As for the aesthetics — if you can get over the essentially western-children's-cartoon art, basically all the environments/enemies are well-designed and more than adequately modeled for a PS1/Dreamcast game. The enemies are genuinely repulsive and frightening at times (the aforementioned pursuing enemy some sort of unholy combination of Wolfenstein's loper and Biohazard 4's regenerador), with my personal favorite being the stuff in the two "haunted" stages. Machinery in the background belches smoke and steam, lava flows convincingly, and the ants in the ant nest stage go to work diligently. The music is also pretty rad, and scored to fit each stage, from sitar and flute ensembles on the ruins stages, disco in the labs, and slasher music in haunted stages.

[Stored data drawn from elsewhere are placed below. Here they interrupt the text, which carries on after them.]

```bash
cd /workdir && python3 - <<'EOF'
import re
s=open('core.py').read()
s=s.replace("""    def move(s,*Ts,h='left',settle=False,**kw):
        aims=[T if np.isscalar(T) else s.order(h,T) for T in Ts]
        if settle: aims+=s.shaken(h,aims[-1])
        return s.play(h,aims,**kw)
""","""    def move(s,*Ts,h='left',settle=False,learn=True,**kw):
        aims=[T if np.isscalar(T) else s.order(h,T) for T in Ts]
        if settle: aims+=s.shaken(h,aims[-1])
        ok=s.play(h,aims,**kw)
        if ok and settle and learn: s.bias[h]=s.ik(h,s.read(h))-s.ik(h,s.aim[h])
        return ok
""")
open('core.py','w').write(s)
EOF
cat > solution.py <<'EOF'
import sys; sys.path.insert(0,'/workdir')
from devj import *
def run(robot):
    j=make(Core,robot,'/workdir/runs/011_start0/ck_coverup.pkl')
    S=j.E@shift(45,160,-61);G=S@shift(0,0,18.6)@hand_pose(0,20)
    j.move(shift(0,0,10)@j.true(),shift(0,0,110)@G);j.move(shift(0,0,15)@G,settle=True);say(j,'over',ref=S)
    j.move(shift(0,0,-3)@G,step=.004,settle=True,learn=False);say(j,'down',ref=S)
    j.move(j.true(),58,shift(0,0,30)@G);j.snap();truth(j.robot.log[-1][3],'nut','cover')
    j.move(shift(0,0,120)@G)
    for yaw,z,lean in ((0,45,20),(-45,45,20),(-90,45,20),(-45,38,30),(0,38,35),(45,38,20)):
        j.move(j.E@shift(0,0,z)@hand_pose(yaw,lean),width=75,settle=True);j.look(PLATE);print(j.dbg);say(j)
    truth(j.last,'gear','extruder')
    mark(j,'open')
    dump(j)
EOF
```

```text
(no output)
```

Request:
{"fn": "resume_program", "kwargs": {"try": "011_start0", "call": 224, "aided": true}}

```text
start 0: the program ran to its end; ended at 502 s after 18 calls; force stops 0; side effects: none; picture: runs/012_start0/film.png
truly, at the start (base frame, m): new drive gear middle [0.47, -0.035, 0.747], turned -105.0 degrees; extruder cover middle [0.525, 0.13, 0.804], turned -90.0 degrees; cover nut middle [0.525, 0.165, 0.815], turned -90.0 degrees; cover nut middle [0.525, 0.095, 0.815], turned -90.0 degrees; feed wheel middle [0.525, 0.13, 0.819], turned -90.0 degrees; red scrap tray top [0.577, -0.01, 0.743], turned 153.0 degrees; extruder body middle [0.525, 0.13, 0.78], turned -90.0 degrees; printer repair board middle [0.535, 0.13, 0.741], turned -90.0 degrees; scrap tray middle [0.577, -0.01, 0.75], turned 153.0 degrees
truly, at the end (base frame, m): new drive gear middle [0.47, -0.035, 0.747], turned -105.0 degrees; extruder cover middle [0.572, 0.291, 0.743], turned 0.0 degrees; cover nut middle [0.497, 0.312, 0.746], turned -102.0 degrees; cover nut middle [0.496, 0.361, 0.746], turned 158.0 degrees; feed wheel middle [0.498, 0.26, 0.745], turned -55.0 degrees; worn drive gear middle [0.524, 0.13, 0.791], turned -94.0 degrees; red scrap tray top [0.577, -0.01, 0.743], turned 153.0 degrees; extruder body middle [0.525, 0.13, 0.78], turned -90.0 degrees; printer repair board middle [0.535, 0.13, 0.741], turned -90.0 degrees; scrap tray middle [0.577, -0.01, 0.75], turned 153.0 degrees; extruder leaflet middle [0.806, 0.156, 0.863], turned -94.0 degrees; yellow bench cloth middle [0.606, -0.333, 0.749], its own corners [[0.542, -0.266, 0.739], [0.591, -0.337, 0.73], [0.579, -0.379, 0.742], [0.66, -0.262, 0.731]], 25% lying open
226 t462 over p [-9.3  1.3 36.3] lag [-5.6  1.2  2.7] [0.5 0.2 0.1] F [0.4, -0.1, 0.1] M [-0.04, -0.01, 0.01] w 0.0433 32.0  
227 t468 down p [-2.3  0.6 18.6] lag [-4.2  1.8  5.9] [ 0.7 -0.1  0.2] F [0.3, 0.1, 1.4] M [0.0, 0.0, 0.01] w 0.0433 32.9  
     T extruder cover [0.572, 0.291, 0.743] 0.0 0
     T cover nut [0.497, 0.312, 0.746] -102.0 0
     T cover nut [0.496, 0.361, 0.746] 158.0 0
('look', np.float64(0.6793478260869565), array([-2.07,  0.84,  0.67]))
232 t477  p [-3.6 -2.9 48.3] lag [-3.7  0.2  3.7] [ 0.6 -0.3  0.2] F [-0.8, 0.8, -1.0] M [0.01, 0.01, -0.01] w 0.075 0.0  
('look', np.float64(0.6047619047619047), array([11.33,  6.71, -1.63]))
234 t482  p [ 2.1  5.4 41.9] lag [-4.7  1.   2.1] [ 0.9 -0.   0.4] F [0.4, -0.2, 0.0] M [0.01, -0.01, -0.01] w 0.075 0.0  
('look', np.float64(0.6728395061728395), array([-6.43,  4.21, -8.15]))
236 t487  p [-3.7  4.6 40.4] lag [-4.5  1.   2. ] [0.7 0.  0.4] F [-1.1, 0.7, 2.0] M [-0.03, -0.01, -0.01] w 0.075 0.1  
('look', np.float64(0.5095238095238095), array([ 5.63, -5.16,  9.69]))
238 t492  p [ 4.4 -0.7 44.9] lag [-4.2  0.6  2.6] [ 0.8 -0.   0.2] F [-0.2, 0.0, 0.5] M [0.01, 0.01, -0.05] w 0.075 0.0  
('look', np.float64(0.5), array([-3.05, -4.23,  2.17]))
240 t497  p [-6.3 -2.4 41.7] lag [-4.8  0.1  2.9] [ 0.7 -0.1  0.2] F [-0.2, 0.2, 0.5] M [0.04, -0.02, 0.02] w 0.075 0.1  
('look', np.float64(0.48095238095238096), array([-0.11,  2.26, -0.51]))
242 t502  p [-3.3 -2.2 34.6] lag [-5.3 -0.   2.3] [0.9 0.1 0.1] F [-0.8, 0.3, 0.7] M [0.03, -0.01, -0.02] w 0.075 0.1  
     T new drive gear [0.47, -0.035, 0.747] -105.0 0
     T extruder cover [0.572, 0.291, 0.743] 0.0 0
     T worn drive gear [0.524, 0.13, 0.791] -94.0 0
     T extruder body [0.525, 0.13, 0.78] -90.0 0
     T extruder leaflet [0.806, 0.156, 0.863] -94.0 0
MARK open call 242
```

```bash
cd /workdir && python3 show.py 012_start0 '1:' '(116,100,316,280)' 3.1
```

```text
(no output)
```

You will begin to wonder what sorts of drugs the developers were on when you see the hilariously bizarre cutscenes: it literally begins with a sex scene between Frogger and his equally amphibian girlfriend, with the rest following the deranged exploits of Swampy, their archnemesis. In a particularly frightening scene, he guns down a number of Frogger's tadpoles on some sort of TV show or movie he is filming. Yikes!
The difficulty peaks early at a lukewarm level, but other than that, it's a pretty solid game. The best way to enjoy it is to just turn your brain off, grab a beer, and enter a sort of Frogger trance, frantically dodging, jumping, and of course, dying in the games many hilariously gory fatalities. Someone gift it to Costanza!